Amadh s'approcha doucement, le regard confiant.
- Ce qu'il a dit sur Kate était monstrueux, vous avez fait le bon choix en mettant fin à ce cauchemar, reprit-il. Je ne pense pas que revoir cet homme à l'origine de sa souffrance l'aurait aidé à vaincre ses peurs. Vous avez pris la bonne décision.
- J'ai agi comme un monstre Amadh, murmura-t-il en reportant son regard sur Kate.
- Vous avez agit comme un homme capable de tout pour protéger sa femme. Les horreurs que cet homme a pu dire laissaient entendre le pire. En réalité il nous a projeté la vie de Kate si elle n'avait pas croisé votre chemin. Une vie monstrueuse et cruelle.
Nazir n'arrivait pas à s'ôter de l'esprit le reflet que lui avait renvoyé le miroir et il craignait qu'elle se réveille avec cette image en tête.
- Vous l'avez sauvé, ajouta Amadh.
- Non, tu te trompes mon ami, murmura Nazir en caressant le poignet de la jeune femme. J'ai passé ma vie entière à me battre pour mon pays. Je pensais que je finirai ma vie ainsi Amadh. Je pensais que c'était mon destin de donner ma vie pour mon peuple et que ma place était sur un trône de fer, glacial, inspirant aucune pitié et vide.
Nazir marqua une pause et sentit ses mâchoires se contracter sous la pression de ses muscles.
- J'étais vide de l'intérieur, reprit-il plus bas en dévisageant le visage de Kate. Je ne ressentais plus rien. Mon âme à la noirceur indéniable n'éprouvait plus rien jusqu'à ce que...
Il rompit sa voix gutturale qui s'éraillait d'émotions.
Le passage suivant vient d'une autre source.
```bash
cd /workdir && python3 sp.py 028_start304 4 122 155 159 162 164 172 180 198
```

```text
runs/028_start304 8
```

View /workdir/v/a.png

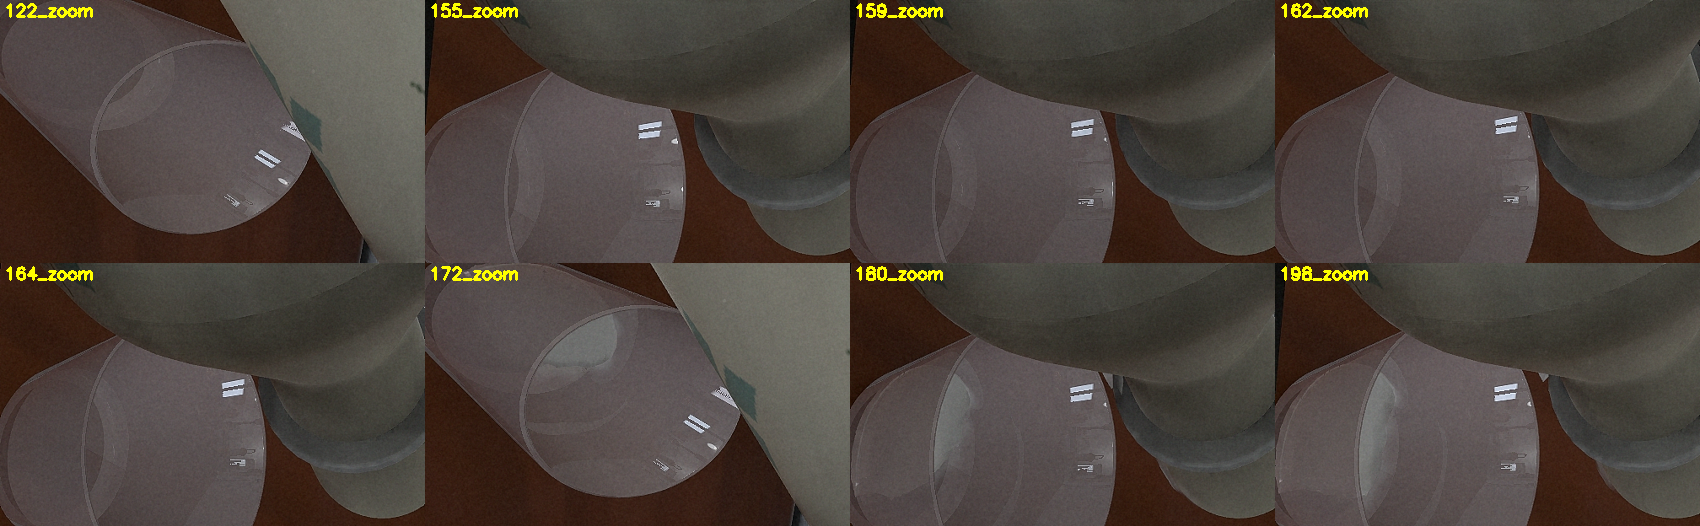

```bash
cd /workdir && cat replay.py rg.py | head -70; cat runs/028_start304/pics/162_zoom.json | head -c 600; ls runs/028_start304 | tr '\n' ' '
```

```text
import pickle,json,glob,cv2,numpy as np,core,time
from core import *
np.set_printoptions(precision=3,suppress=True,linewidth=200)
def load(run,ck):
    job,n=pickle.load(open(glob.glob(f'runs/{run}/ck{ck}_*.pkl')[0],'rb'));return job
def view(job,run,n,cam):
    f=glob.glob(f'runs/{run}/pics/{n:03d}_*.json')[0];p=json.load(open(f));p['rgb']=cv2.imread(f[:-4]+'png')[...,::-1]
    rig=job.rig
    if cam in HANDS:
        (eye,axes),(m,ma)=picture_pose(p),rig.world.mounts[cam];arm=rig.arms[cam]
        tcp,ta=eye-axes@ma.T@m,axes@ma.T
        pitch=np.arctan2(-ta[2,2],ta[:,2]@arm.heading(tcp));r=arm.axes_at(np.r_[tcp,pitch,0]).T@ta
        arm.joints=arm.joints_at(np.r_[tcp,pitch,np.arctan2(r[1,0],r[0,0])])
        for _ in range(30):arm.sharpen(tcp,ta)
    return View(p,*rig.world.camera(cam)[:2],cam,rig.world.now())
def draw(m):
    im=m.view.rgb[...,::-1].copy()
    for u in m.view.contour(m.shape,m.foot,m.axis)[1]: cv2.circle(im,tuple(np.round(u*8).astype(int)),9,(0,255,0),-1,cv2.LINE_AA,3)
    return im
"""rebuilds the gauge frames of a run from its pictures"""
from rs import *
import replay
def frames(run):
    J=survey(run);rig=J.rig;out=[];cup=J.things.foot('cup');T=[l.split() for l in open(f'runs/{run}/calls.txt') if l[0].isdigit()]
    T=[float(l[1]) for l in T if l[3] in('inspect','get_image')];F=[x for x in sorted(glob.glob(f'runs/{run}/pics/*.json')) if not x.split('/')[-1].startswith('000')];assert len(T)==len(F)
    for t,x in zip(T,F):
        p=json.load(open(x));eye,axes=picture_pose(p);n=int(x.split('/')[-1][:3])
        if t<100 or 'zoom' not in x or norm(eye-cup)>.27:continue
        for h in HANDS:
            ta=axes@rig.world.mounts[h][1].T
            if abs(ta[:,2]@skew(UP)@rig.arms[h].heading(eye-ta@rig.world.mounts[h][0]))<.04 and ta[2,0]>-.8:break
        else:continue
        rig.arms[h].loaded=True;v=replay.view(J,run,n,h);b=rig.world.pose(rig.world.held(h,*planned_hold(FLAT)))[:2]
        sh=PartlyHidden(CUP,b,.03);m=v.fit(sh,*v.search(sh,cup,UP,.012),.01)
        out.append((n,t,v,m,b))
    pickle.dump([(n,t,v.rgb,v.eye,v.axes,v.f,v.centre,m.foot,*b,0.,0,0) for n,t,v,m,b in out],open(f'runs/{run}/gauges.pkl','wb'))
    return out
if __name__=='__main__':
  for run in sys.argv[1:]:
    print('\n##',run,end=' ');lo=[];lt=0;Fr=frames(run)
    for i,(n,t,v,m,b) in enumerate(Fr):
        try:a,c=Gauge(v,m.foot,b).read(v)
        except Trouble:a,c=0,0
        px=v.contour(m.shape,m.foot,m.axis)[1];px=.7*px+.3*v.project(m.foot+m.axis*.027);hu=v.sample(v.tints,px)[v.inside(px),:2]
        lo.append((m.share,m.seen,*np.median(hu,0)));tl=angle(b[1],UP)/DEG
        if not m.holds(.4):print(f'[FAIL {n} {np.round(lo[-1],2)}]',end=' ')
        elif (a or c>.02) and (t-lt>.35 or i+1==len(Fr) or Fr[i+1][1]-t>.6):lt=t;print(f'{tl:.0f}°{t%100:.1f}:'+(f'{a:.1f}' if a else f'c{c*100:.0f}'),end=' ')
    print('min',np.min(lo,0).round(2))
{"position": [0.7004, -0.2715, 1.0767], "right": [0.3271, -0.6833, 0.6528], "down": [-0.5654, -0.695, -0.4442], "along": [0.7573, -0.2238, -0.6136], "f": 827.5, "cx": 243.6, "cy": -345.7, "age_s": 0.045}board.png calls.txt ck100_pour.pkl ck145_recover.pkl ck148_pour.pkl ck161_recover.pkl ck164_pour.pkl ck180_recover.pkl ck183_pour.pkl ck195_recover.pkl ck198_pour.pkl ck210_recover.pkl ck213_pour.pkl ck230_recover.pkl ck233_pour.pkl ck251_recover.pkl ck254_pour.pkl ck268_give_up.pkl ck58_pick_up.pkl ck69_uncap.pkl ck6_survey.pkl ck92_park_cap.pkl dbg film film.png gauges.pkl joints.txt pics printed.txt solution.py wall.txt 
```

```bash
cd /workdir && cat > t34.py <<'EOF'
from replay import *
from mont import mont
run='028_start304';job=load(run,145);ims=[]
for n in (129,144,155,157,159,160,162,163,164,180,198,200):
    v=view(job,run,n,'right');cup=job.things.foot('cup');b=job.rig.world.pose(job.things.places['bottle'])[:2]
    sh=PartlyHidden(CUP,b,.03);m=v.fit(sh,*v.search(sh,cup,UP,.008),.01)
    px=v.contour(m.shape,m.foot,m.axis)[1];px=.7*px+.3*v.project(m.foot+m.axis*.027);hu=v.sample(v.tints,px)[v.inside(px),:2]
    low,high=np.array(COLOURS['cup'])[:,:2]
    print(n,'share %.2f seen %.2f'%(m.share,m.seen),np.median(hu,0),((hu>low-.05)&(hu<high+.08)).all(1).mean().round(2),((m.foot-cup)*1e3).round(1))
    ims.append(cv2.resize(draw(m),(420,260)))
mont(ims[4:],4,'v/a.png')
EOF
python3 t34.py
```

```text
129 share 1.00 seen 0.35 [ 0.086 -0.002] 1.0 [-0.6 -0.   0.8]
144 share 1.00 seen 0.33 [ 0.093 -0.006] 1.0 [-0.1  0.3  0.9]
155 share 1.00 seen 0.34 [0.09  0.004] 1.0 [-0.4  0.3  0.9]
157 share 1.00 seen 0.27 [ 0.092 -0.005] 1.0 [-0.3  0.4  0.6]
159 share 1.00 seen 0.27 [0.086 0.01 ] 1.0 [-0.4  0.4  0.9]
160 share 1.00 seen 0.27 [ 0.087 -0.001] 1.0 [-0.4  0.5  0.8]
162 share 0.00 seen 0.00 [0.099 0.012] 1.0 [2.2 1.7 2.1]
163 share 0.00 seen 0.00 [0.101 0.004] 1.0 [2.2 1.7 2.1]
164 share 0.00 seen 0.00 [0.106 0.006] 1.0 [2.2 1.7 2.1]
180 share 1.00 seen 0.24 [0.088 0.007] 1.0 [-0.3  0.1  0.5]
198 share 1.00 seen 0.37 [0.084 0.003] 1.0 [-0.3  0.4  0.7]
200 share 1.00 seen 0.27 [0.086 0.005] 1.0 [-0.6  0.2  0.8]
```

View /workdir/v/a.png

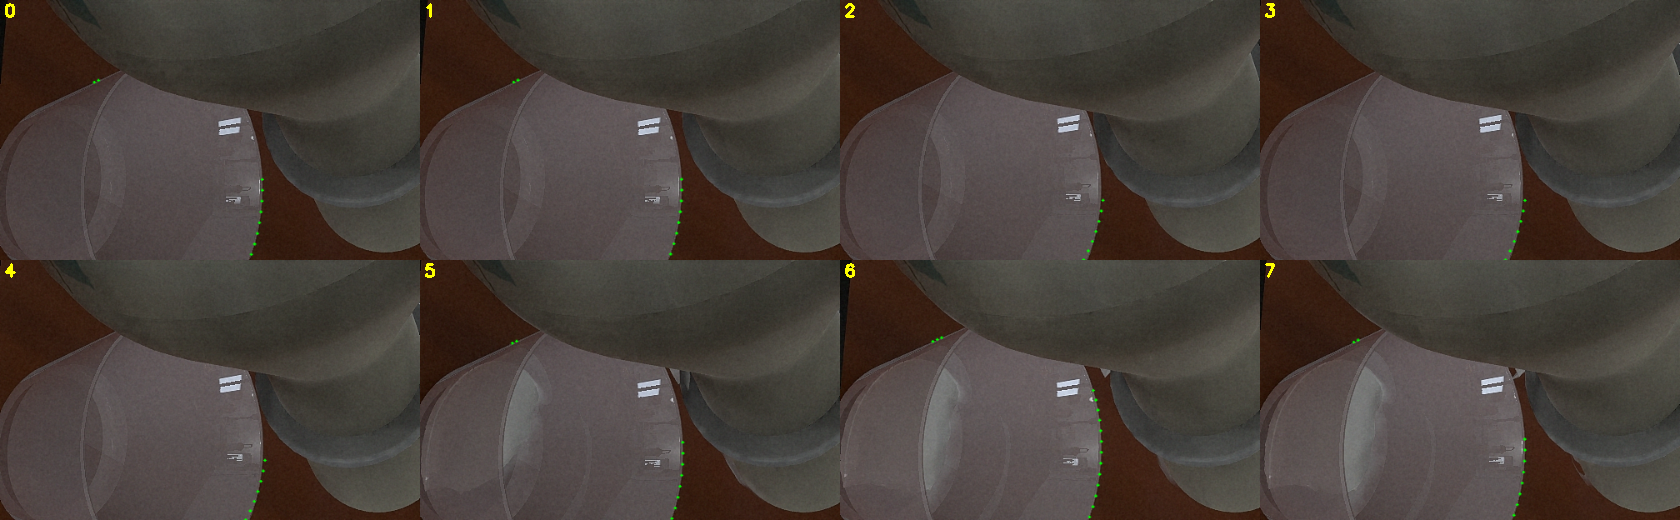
- Jusqu'à ce que je la sorte de cette voiture pour la jeter en prison. À ce moment-là quelque chose s'est passé mais je me suis empressé de l'éteindre pour me concentrer uniquement sur ma vengeance. Malgré mes efforts à vouloir réduire ce sentiment, il n'a jamais cessé de grandir jusqu'à m'envahir entièrement.
Nazir inspira profondément en passant une main dans les cheveux de Kate et déclara avec force :
- À la vérité, c'est elle qui m'a sauvé, articula-t-il d'une voix vibrante.
Les confidences qu'il dressait devant Amadh n'étaient pas un aveu de faiblesse mais d'une force acquise en apprenant à aimer. Grâce à elle, Nazir ressentait enfin des émotions qu'il pensait ne plus jamais ressentir depuis la mort de sa mère.
- Elle m'a sauvé, répéta-t-il encore sans la quitter des yeux.
- Alors dans ce cas, ne regrettez pas ce que vous avez fait pour elle ce soir votre Altesse, déclara Amadh en s'effaçant sur cette note qui ne lui permettait plus de répliquer.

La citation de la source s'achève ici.